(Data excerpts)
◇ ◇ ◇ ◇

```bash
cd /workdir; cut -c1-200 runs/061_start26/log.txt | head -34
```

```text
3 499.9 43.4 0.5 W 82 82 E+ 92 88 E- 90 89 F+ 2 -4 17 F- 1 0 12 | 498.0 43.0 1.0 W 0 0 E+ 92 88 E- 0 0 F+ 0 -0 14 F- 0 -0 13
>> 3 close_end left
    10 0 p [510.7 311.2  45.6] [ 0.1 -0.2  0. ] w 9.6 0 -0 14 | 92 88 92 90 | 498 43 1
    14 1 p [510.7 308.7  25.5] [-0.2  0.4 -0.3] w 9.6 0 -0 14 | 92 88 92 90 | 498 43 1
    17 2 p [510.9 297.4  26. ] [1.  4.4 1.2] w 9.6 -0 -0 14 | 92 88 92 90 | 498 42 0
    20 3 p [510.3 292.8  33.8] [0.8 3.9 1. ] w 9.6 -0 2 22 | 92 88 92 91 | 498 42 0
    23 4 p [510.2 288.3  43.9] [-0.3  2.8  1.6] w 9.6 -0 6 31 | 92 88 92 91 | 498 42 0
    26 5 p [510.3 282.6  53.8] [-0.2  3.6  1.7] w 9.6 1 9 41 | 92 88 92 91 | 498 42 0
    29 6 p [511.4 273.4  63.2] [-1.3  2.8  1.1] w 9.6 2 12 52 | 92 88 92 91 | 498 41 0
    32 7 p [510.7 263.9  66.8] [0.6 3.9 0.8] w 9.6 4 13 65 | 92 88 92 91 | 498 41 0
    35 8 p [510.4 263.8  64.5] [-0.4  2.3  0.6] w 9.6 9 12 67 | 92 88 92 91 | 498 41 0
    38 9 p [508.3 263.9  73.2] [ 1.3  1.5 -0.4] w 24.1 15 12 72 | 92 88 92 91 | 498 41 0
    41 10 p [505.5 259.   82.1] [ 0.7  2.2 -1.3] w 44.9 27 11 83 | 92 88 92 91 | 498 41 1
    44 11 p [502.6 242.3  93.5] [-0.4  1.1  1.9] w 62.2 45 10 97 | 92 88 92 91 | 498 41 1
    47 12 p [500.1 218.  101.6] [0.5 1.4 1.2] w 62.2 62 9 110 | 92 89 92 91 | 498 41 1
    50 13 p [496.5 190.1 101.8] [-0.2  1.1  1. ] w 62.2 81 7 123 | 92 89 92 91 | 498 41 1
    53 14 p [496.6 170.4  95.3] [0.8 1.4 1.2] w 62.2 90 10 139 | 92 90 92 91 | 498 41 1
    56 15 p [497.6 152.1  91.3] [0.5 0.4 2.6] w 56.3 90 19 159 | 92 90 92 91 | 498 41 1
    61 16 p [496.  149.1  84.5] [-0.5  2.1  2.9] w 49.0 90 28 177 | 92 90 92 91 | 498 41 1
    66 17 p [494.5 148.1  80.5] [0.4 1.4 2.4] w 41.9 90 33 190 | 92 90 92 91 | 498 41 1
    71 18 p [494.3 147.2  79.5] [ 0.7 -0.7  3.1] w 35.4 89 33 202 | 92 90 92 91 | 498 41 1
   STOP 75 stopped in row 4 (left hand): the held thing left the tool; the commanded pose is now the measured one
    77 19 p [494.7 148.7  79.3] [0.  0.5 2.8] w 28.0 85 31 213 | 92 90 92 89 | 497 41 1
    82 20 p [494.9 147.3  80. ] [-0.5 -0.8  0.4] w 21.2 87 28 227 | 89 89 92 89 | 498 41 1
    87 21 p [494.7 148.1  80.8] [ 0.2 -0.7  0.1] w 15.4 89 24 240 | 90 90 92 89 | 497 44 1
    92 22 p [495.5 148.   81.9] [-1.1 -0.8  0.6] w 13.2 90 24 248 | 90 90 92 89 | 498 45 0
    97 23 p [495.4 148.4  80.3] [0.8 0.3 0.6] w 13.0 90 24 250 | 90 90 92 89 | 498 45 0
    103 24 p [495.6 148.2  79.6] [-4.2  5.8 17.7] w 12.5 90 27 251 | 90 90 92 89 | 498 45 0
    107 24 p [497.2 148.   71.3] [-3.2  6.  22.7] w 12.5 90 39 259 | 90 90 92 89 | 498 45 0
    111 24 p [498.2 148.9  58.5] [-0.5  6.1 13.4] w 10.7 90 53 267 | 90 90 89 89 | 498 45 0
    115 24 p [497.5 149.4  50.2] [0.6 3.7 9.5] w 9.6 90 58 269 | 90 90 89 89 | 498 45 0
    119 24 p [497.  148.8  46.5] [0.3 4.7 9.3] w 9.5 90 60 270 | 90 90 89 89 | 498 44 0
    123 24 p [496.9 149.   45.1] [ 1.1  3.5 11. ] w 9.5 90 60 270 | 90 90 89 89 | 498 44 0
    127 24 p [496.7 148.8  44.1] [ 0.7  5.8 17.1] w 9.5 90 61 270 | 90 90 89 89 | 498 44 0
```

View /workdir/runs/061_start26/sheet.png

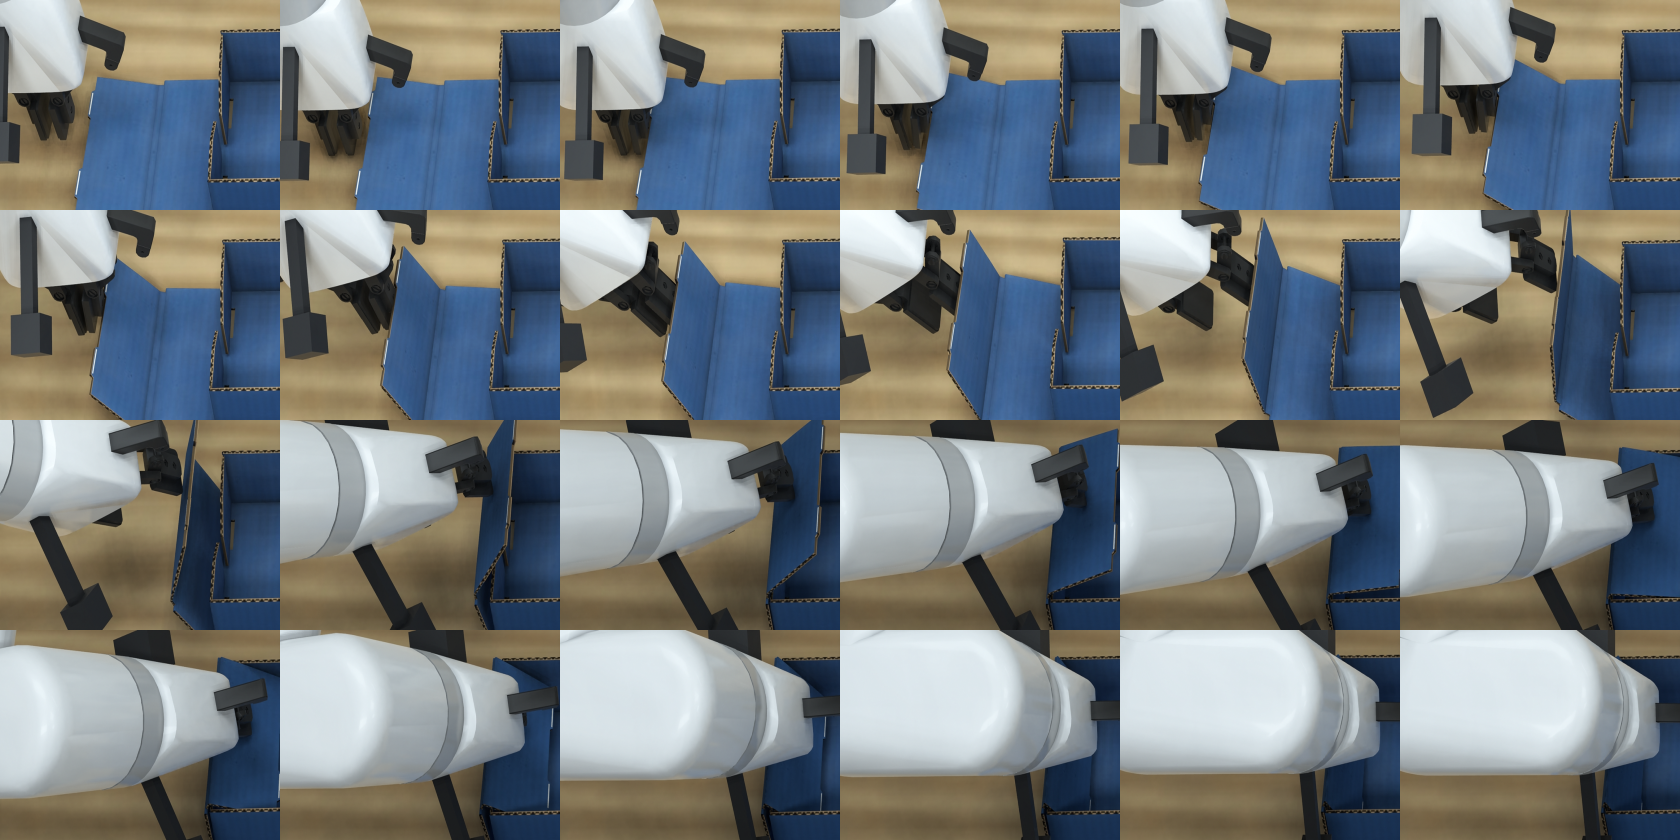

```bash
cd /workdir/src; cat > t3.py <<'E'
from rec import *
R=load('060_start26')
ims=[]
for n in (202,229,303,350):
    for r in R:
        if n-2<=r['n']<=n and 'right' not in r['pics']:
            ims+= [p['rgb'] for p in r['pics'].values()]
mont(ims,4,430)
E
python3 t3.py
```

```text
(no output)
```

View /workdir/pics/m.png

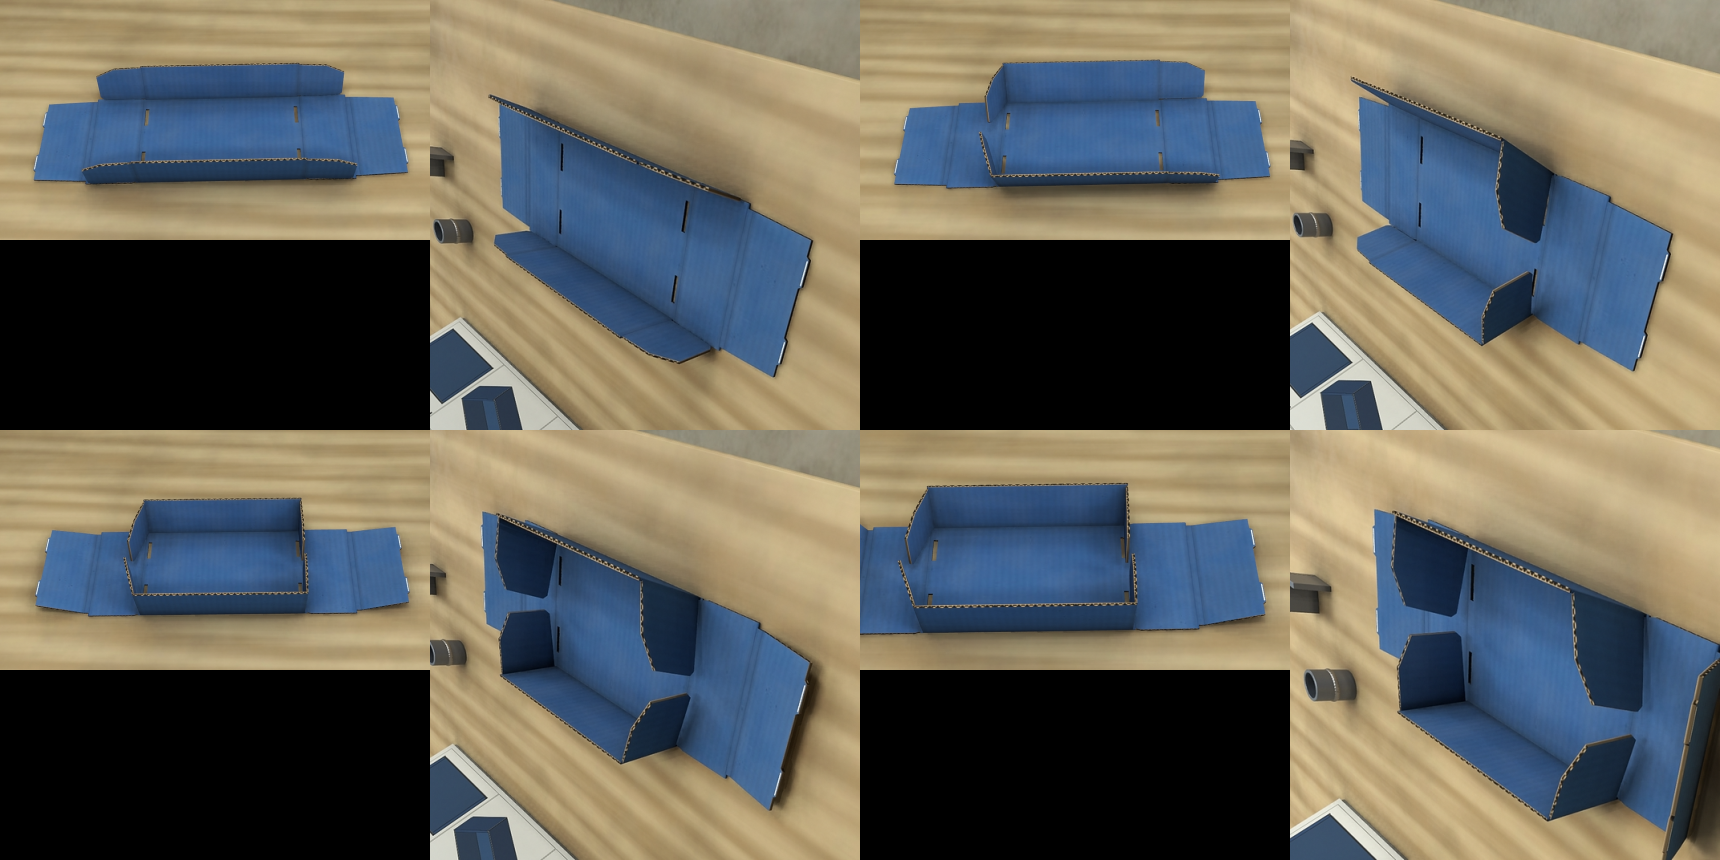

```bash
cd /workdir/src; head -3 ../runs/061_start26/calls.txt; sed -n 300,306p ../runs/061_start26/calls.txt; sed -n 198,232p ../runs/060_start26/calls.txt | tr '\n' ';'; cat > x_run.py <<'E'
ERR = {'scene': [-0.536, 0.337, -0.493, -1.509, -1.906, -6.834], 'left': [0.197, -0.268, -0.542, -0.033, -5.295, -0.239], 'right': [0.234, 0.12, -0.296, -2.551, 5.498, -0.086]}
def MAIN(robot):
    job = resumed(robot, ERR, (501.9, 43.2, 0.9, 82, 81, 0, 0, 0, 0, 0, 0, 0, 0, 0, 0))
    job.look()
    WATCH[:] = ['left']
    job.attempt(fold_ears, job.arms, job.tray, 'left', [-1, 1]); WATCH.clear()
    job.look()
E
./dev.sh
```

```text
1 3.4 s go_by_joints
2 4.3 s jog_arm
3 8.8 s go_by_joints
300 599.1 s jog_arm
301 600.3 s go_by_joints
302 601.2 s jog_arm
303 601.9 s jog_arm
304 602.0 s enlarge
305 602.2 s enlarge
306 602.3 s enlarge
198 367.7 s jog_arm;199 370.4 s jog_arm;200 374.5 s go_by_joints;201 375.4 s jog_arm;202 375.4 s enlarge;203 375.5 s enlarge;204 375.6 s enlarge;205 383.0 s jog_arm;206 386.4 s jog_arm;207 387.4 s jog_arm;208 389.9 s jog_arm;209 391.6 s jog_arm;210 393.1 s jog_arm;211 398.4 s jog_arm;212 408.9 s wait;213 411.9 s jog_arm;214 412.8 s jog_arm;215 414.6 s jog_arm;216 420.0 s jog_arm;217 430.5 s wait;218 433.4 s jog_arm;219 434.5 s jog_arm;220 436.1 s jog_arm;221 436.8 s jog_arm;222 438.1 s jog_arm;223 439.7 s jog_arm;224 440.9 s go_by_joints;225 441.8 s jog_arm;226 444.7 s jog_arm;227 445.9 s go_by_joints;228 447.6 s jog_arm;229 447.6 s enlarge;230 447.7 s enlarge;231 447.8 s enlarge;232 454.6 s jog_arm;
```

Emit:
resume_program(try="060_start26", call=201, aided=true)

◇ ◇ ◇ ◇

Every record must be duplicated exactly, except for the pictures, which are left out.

```bash
cd /workdir; cut -c1-200 runs/061_start26/log.txt | head -34
```

```text
3 499.9 43.4 0.5 W 82 82 E+ 92 88 E- 90 89 F+ 2 -4 17 F- 1 0 12 | 498.0 43.0 1.0 W 0 0 E+ 92 88 E- 0 0 F+ 0 -0 14 F- 0 -0 13
>> 3 close_end left
    10 0 p [510.7 311.2  45.6] [ 0.1 -0.2  0. ] w 9.6 0 -0 14 | 92 88 92 90 | 498 43 1
    14 1 p [510.7 308.7  25.5] [-0.2  0.4 -0.3] w 9.6 0 -0 14 | 92 88 92 90 | 498 43 1
    17 2 p [510.9 297.4  26. ] [1.  4.4 1.2] w 9.6 -0 -0 14 | 92 88 92 90 | 498 42 0
    20 3 p [510.3 292.8  33.8] [0.8 3.9 1. ] w 9.6 -0 2 22 | 92 88 92 91 | 498 42 0
    23 4 p [510.2 288.3  43.9] [-0.3  2.8  1.6] w 9.6 -0 6 31 | 92 88 92 91 | 498 42 0
    26 5 p [510.3 282.6  53.8] [-0.2  3.6  1.7] w 9.6 1 9 41 | 92 88 92 91 | 498 42 0
    29 6 p [511.4 273.4  63.2] [-1.3  2.8  1.1] w 9.6 2 12 52 | 92 88 92 91 | 498 41 0
    32 7 p [510.7 263.9  66.8] [0.6 3.9 0.8] w 9.6 4 13 65 | 92 88 92 91 | 498 41 0
    35 8 p [510.4 263.8  64.5] [-0.4  2.3  0.6] w 9.6 9 12 67 | 92 88 92 91 | 498 41 0
    38 9 p [508.3 263.9  73.2] [ 1.3  1.5 -0.4] w 24.1 15 12 72 | 92 88 92 91 | 498 41 0
    41 10 p [505.5 259.   82.1] [ 0.7  2.2 -1.3] w 44.9 27 11 83 | 92 88 92 91 | 498 41 1
    44 11 p [502.6 242.3  93.5] [-0.4  1.1  1.9] w 62.2 45 10 97 | 92 88 92 91 | 498 41 1
    47 12 p [500.1 218.  101.6] [0.5 1.4 1.2] w 62.2 62 9 110 | 92 89 92 91 | 498 41 1
    50 13 p [496.5 190.1 101.8] [-0.2  1.1  1. ] w 62.2 81 7 123 | 92 89 92 91 | 498 41 1
    53 14 p [496.6 170.4  95.3] [0.8 1.4 1.2] w 62.2 90 10 139 | 92 90 92 91 | 498 41 1
    56 15 p [497.6 152.1  91.3] [0.5 0.4 2.6] w 56.3 90 19 159 | 92 90 92 91 | 498 41 1
    61 16 p [496.  149.1  84.5] [-0.5  2.1  2.9] w 49.0 90 28 177 | 92 90 92 91 | 498 41 1
    66 17 p [494.5 148.1  80.5] [0.4 1.4 2.4] w 41.9 90 33 190 | 92 90 92 91 | 498 41 1
    71 18 p [494.3 147.2  79.5] [ 0.7 -0.7  3.1] w 35.4 89 33 202 | 92 90 92 91 | 498 41 1
   STOP 75 stopped in row 4 (left hand): the held thing left the tool; the commanded pose is now the measured one
    77 19 p [494.7 148.7  79.3] [0.  0.5 2.8] w 28.0 85 31 213 | 92 90 92 89 | 497 41 1
    82 20 p [494.9 147.3  80. ] [-0.5 -0.8  0.4] w 21.2 87 28 227 | 89 89 92 89 | 498 41 1
    87 21 p [494.7 148.1  80.8] [ 0.2 -0.7  0.1] w 15.4 89 24 240 | 90 90 92 89 | 497 44 1
    92 22 p [495.5 148.   81.9] [-1.1 -0.8  0.6] w 13.2 90 24 248 | 90 90 92 89 | 498 45 0
    97 23 p [495.4 148.4  80.3] [0.8 0.3 0.6] w 13.0 90 24 250 | 90 90 92 89 | 498 45 0
    103 24 p [495.6 148.2  79.6] [-4.2  5.8 17.7] w 12.5 90 27 251 | 90 90 92 89 | 498 45 0
    107 24 p [497.2 148.   71.3] [-3.2  6.  22.7] w 12.5 90 39 259 | 90 90 92 89 | 498 45 0
    111 24 p [498.2 148.9  58.5] [-0.5  6.1 13.4] w 10.7 90 53 267 | 90 90 89 89 | 498 45 0
    115 24 p [497.5 149.4  50.2] [0.6 3.7 9.5] w 9.6 90 58 269 | 90 90 89 89 | 498 45 0
    119 24 p [497.  148.8  46.5] [0.3 4.7 9.3] w 9.5 90 60 270 | 90 90 89 89 | 498 44 0
    123 24 p [496.9 149.   45.1] [ 1.1  3.5 11. ] w 9.5 90 60 270 | 90 90 89 89 | 498 44 0
    127 24 p [496.7 148.8  44.1] [ 0.7  5.8 17.1] w 9.5 90 61 270 | 90 90 89 89 | 498 44 0
```

View /workdir/runs/061_start26/sheet.png


```bash
cd /workdir/src; cat > t3.py <<'E'
from rec import *
R=load('060_start26')
ims=[]
for n in (202,229,303,350):
    for r in R:
        if n-2<=r['n']<=n and 'right' not in r['pics']:
            ims+= [p['rgb'] for p in r['pics'].values()]
mont(ims,4,430)
E
python3 t3.py
```

```text
(no output)
```

View /workdir/pics/m.png


```bash
cd /workdir/src; head -3 ../runs/061_start26/calls.txt; sed -n 300,306p ../runs/061_start26/calls.txt; sed -n 198,232p ../runs/060_start26/calls.txt | tr '\n' ';'; cat > x_run.py <<'E'
ERR = {'scene': [-0.536, 0.337, -0.493, -1.509, -1.906, -6.834], 'left': [0.197, -0.268, -0.542, -0.033, -5.295, -0.239], 'right': [0.234, 0.12, -0.296, -2.551, 5.498, -0.086]}
def MAIN(robot):
    job = resumed(robot, ERR, (501.9, 43.2, 0.9, 82, 81, 0, 0, 0, 0, 0, 0, 0, 0, 0, 0))
    job.look()
    WATCH[:] = ['left']
    job.attempt(fold_ears, job.arms, job.tray, 'left', [-1, 1]); WATCH.clear()
    job.look()
E
./dev.sh
```

```text
1 3.4 s go_by_joints
2 4.3 s jog_arm
3 8.8 s go_by_joints
300 599.1 s jog_arm
301 600.3 s go_by_joints
302 601.2 s jog_arm
303 601.9 s jog_arm
304 602.0 s enlarge
305 602.2 s enlarge
306 602.3 s enlarge
198 367.7 s jog_arm;199 370.4 s jog_arm;200 374.5 s go_by_joints;201 375.4 s jog_arm;202 375.4 s enlarge;203 375.5 s enlarge;204 375.6 s enlarge;205 383.0 s jog_arm;206 386.4 s jog_arm;207 387.4 s jog_arm;208 389.9 s jog_arm;209 391.6 s jog_arm;210 393.1 s jog_arm;211 398.4 s jog_arm;212 408.9 s wait;213 411.9 s jog_arm;214 412.8 s jog_arm;215 414.6 s jog_arm;216 420.0 s jog_arm;217 430.5 s wait;218 433.4 s jog_arm;219 434.5 s jog_arm;220 436.1 s jog_arm;221 436.8 s jog_arm;222 438.1 s jog_arm;223 439.7 s jog_arm;224 440.9 s go_by_joints;225 441.8 s jog_arm;226 444.7 s jog_arm;227 445.9 s go_by_joints;228 447.6 s jog_arm;229 447.6 s enlarge;230 447.7 s enlarge;231 447.8 s enlarge;232 454.6 s jog_arm;
```

Emit:
resume_program(try="060_start26", call=201, aided=true)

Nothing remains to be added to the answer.